The other petticoat was her favourite, one she had spent long evenings stitching by the fire when her brothers and Papa were all still alive, before she left to work in the Delaunay household and everything had changed.
She could not bear to part with it. She stared at the linens and felt the turmoil stirring in her belly.
She also could not risk vexing the velvet witch.
She reached for her best petticoat and her only other skirt.
Then she rummaged and found her holy water vessel tucked down the side of the trunk.
She clutched the talisman in her hand for protection.
She approached the witch slowly with her eyes averted. She was about to hand the skirts over when she caught sight of a lump on Jeanne Roy’s mattress.
A baby’s grey corpse.
élisabeth gasped and dropped the skirts on the floor. She looked to the witch—a snarl spreading across her face—and then back to the dead child.
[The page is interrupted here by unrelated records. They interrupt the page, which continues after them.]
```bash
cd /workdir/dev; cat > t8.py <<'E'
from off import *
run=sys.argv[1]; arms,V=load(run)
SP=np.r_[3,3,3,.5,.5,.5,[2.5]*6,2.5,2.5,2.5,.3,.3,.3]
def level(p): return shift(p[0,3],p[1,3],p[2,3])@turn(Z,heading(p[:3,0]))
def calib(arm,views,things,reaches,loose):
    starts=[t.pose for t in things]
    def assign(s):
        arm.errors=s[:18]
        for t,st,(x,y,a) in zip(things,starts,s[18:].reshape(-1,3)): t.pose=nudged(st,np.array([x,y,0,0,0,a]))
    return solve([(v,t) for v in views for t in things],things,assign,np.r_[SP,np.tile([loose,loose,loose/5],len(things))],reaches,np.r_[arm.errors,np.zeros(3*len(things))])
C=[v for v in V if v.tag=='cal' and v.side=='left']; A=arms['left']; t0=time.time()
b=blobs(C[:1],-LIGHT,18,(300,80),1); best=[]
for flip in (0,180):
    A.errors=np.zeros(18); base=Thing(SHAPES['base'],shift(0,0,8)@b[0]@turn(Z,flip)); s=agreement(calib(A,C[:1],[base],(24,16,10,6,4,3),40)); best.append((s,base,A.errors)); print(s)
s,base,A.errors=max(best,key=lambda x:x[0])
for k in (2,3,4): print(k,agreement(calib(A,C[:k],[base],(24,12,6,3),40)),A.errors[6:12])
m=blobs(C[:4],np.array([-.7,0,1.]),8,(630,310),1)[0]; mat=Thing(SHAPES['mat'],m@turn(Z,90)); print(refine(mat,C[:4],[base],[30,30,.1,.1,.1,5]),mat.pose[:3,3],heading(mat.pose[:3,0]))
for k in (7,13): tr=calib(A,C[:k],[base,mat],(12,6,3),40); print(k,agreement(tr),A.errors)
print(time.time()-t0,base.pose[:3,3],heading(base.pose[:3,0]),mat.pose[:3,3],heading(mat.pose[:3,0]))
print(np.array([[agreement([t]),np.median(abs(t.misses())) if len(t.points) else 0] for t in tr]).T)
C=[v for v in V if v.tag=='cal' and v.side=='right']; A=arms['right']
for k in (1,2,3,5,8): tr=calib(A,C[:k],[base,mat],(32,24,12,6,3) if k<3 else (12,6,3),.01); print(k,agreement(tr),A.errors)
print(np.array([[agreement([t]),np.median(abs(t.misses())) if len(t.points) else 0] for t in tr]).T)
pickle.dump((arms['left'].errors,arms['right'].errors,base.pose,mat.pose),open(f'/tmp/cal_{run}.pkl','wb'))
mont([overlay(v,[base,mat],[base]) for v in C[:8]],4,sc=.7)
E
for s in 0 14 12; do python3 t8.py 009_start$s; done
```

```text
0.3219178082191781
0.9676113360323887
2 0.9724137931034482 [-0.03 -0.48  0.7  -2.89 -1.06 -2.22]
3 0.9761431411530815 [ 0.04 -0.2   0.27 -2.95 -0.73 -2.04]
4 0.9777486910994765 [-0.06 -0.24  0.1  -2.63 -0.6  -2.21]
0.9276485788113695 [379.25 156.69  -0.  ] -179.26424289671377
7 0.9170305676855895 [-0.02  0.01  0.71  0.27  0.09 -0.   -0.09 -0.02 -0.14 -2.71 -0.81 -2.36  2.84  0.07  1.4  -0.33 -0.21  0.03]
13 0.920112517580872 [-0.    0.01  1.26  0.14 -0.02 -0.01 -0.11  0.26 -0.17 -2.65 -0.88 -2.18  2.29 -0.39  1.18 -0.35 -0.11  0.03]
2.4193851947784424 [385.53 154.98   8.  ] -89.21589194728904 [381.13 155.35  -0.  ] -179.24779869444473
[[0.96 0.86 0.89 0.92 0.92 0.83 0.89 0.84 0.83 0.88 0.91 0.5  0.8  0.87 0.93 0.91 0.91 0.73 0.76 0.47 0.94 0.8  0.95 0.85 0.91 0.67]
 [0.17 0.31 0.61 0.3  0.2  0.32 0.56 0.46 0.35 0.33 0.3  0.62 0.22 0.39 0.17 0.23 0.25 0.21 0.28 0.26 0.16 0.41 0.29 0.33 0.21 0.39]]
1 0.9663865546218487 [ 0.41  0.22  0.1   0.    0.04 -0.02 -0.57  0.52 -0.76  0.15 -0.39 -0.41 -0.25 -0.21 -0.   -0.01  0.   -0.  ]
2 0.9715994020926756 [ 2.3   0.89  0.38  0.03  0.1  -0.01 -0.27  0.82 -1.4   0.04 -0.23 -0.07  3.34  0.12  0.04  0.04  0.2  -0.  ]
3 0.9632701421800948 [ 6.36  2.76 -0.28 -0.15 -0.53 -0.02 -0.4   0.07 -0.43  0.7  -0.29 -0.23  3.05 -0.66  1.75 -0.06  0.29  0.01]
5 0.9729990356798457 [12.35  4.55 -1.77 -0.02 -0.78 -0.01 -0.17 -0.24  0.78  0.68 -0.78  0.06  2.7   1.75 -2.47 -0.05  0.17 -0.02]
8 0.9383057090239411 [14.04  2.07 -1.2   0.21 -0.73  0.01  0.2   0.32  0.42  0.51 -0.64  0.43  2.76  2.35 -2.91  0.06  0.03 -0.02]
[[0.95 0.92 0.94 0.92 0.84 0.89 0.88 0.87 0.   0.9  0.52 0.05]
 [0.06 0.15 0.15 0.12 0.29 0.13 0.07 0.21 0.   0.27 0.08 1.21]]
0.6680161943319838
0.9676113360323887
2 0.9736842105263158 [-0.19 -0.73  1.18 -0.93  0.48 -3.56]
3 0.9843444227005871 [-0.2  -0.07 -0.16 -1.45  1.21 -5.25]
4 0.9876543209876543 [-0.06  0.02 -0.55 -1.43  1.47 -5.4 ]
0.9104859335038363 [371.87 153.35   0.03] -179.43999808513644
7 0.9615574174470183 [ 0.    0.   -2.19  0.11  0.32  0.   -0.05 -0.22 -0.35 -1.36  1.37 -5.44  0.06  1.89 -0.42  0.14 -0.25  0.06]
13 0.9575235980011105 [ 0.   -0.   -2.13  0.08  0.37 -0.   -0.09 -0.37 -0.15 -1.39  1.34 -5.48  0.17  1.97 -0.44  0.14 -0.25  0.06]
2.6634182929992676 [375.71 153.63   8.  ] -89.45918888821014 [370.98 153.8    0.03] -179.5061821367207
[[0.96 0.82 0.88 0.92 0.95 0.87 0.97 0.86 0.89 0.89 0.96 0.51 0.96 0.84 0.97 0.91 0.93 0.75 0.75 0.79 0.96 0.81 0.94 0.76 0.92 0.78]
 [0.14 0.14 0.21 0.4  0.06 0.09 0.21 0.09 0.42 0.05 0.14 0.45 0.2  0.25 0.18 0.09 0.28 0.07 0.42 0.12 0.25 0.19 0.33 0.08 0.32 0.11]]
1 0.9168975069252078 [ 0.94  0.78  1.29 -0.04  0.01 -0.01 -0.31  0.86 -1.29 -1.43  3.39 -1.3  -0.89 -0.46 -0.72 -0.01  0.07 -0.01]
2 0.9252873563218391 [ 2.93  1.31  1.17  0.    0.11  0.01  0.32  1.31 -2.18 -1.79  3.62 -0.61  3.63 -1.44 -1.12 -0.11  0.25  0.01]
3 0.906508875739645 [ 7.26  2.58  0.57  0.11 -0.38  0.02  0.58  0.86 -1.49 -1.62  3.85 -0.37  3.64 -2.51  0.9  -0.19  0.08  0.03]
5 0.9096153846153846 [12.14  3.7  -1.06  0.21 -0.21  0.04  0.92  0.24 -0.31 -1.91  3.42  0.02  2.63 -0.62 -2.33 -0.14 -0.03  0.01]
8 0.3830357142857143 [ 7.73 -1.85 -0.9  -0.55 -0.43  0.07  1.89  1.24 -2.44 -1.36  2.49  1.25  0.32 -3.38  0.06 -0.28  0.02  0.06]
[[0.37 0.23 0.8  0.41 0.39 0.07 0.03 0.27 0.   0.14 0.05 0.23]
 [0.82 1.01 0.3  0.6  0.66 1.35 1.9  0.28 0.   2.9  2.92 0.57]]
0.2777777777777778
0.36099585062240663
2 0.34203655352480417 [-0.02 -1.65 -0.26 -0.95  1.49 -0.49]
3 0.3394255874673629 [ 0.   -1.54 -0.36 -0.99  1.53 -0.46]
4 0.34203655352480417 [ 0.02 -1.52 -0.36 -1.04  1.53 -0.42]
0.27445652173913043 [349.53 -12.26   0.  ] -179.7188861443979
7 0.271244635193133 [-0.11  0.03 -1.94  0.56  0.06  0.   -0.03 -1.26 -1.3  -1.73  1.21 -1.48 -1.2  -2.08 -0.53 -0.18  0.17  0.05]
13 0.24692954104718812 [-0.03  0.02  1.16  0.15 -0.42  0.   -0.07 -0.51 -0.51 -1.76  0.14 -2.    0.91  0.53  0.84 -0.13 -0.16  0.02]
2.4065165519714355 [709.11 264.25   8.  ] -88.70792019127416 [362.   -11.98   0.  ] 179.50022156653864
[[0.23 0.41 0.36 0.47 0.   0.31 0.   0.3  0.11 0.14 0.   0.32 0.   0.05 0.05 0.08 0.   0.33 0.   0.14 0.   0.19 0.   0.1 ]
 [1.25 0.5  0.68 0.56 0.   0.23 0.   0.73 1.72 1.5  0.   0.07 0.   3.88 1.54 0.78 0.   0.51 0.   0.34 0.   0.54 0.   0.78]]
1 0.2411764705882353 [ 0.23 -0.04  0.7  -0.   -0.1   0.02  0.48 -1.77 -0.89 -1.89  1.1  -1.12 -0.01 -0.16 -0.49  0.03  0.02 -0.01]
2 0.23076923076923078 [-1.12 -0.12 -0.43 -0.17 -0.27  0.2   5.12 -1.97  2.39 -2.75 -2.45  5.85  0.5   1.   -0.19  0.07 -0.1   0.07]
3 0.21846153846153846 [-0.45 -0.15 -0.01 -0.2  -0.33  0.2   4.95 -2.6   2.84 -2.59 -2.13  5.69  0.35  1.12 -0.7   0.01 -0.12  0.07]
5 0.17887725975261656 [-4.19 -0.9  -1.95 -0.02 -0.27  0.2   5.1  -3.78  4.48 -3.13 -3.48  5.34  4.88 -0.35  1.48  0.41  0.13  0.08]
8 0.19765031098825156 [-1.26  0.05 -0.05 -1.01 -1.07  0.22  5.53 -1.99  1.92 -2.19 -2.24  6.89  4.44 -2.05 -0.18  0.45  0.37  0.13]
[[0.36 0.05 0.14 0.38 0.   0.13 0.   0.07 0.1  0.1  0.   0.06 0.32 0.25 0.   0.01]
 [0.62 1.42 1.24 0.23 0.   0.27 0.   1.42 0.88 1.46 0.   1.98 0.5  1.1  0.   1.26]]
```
It was nothing but a homespun cloth doll.
élisabeth exhaled so forcefully she thought she might fall to the ground.
She gazed at the witch’s familiar more carefully.
The shock of tangled soot-coloured yarn on the poppet’s head was a rival for its mistress’s own black hair.
The eyes had been poorly stitched and its arms flopped over its head, while the legs were rigid, ending in heavy stumps, as if Jeanne Roy had not the time nor the inclination to turn the heel and give the poor creature feet.
It was so hideous that it was bewitching.
élisabeth could not stop herself from reaching out towards the doll.
“Don’t touch it,” Jeanne Roy warned.
élisabeth stumbled backwards as surely as if she had been struck. She turned and started to scamper across the room, squeezing her holy water vessel tightly.
“Wait,” the witch called out. élisabeth felt her legs go rigid, and then experienced an added jolt of fear—for did the priest not say stiffness was an indication of demonic possession? Fixed to the spot, she cringed and turned her shoulders towards Jeanne Roy.
“Thank you,” the witch said clutching the skirts in her hand. “For the clothes.”
élisabeth dared to meet her eye. The witch’s face was tense, as if she was trying to control her pride—or her fury. élisabeth did not wait to find out. She dropped her eyes and hurried back to the safety of her own trunk.